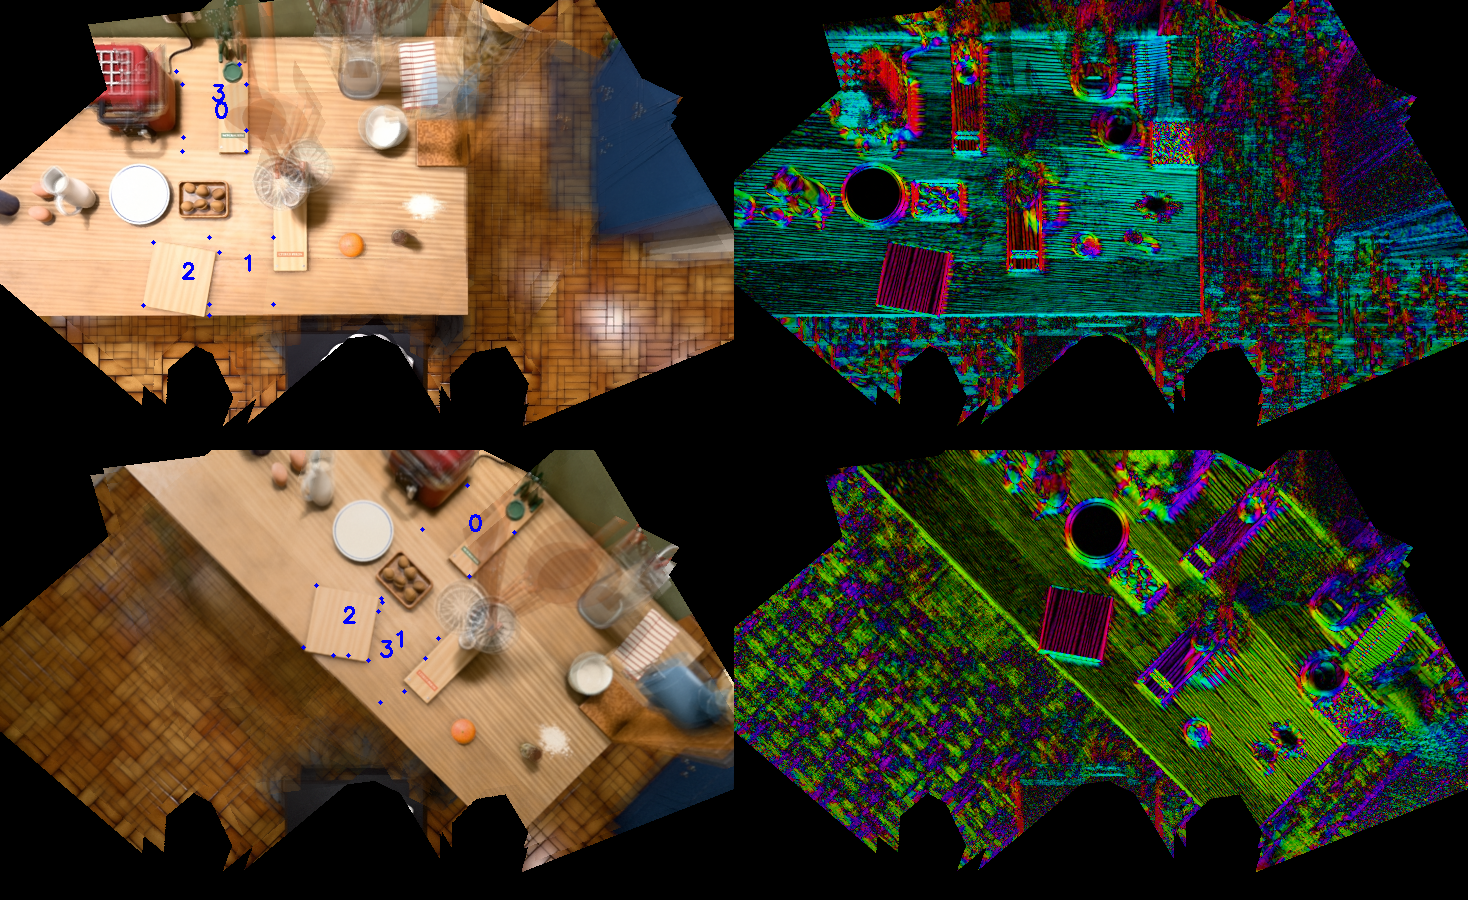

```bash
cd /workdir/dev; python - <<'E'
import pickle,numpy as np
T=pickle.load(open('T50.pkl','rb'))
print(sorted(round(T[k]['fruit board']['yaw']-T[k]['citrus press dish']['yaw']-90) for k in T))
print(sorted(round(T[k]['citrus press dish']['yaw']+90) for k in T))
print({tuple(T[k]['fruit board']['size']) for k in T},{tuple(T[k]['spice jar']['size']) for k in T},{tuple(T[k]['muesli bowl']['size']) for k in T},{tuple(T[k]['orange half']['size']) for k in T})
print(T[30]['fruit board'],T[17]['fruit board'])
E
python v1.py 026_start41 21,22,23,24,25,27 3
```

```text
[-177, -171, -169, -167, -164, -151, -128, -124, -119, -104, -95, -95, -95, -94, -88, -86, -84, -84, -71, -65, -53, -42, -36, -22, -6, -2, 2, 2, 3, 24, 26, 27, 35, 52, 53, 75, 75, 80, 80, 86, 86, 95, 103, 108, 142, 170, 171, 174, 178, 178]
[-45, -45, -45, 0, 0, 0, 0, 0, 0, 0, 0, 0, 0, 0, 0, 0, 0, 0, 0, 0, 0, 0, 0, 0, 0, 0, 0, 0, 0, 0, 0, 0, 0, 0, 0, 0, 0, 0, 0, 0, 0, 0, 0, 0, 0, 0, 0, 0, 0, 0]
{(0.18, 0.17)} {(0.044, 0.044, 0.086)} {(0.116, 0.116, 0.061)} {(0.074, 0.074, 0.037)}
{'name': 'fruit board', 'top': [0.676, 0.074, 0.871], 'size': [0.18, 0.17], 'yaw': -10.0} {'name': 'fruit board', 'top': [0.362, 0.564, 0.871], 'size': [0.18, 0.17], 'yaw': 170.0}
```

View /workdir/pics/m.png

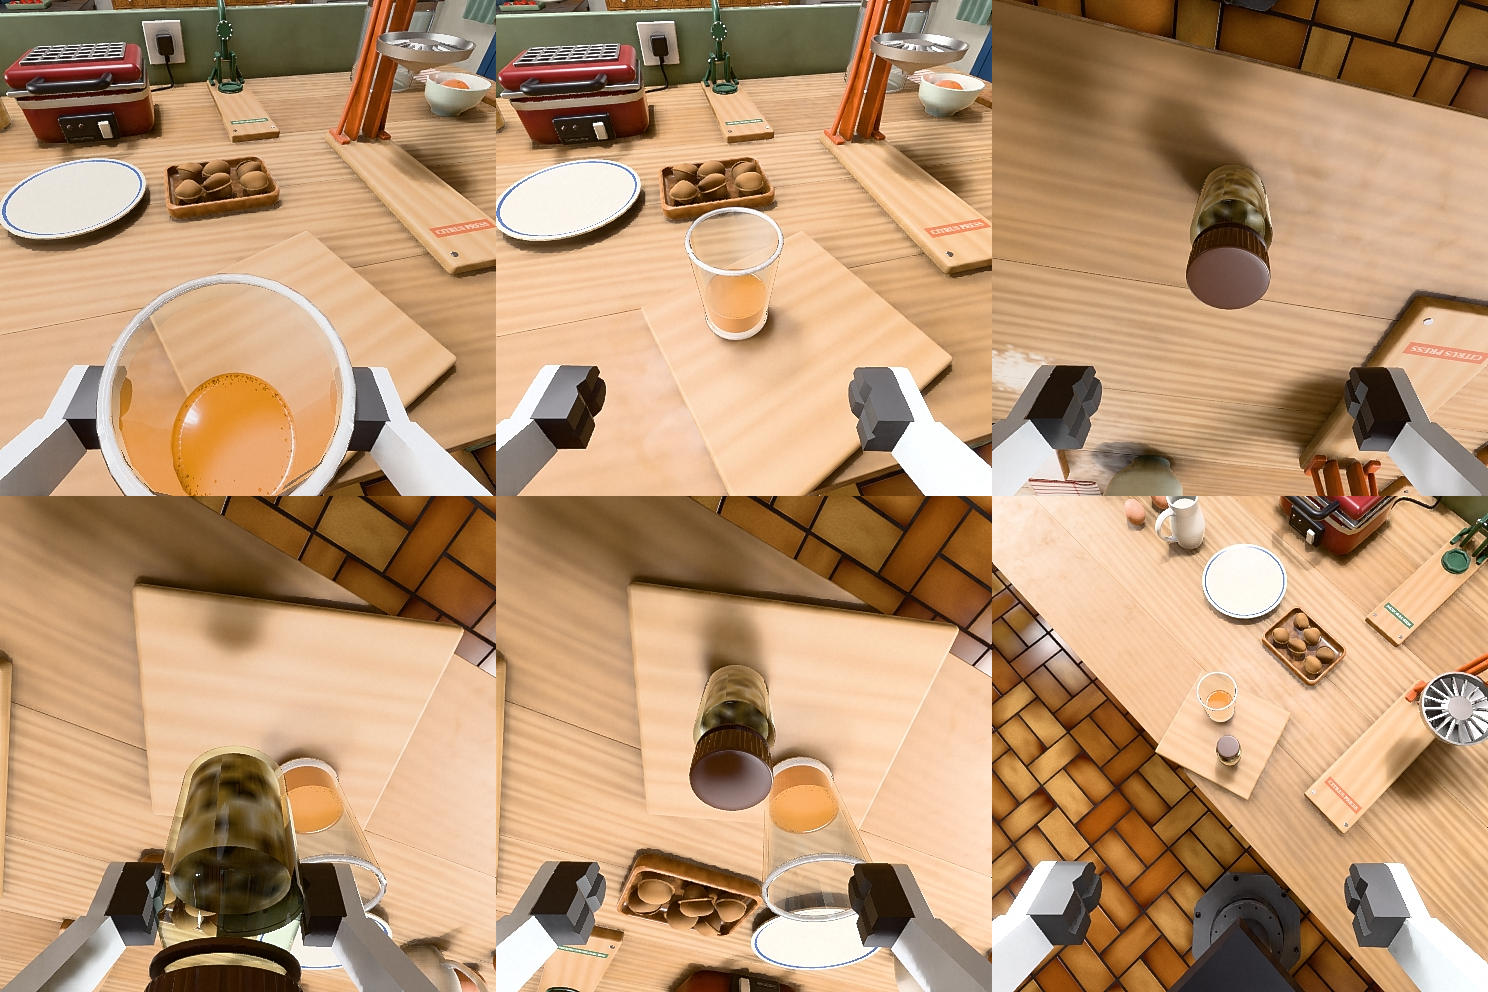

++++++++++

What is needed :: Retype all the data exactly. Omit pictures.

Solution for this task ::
```bash
cd /workdir/dev; python - <<'E'
import pickle,numpy as np
T=pickle.load(open('T50.pkl','rb'))
print(sorted(round(T[k]['fruit board']['yaw']-T[k]['citrus press dish']['yaw']-90) for k in T))
print(sorted(round(T[k]['citrus press dish']['yaw']+90) for k in T))
print({tuple(T[k]['fruit board']['size']) for k in T},{tuple(T[k]['spice jar']['size']) for k in T},{tuple(T[k]['muesli bowl']['size']) for k in T},{tuple(T[k]['orange half']['size']) for k in T})
print(T[30]['fruit board'],T[17]['fruit board'])
E
python v1.py 026_start41 21,22,23,24,25,27 3
```

```text
[-177, -171, -169, -167, -164, -151, -128, -124, -119, -104, -95, -95, -95, -94, -88, -86, -84, -84, -71, -65, -53, -42, -36, -22, -6, -2, 2, 2, 3, 24, 26, 27, 35, 52, 53, 75, 75, 80, 80, 86, 86, 95, 103, 108, 142, 170, 171, 174, 178, 178]
[-45, -45, -45, 0, 0, 0, 0, 0, 0, 0, 0, 0, 0, 0, 0, 0, 0, 0, 0, 0, 0, 0, 0, 0, 0, 0, 0, 0, 0, 0, 0, 0, 0, 0, 0, 0, 0, 0, 0, 0, 0, 0, 0, 0, 0, 0, 0, 0, 0, 0]
{(0.18, 0.17)} {(0.044, 0.044, 0.086)} {(0.116, 0.116, 0.061)} {(0.074, 0.074, 0.037)}
{'name': 'fruit board', 'top': [0.676, 0.074, 0.871], 'size': [0.18, 0.17], 'yaw': -10.0} {'name': 'fruit board', 'top': [0.362, 0.564, 0.871], 'size': [0.18, 0.17], 'yaw': 170.0}
```

View /workdir/pics/m.png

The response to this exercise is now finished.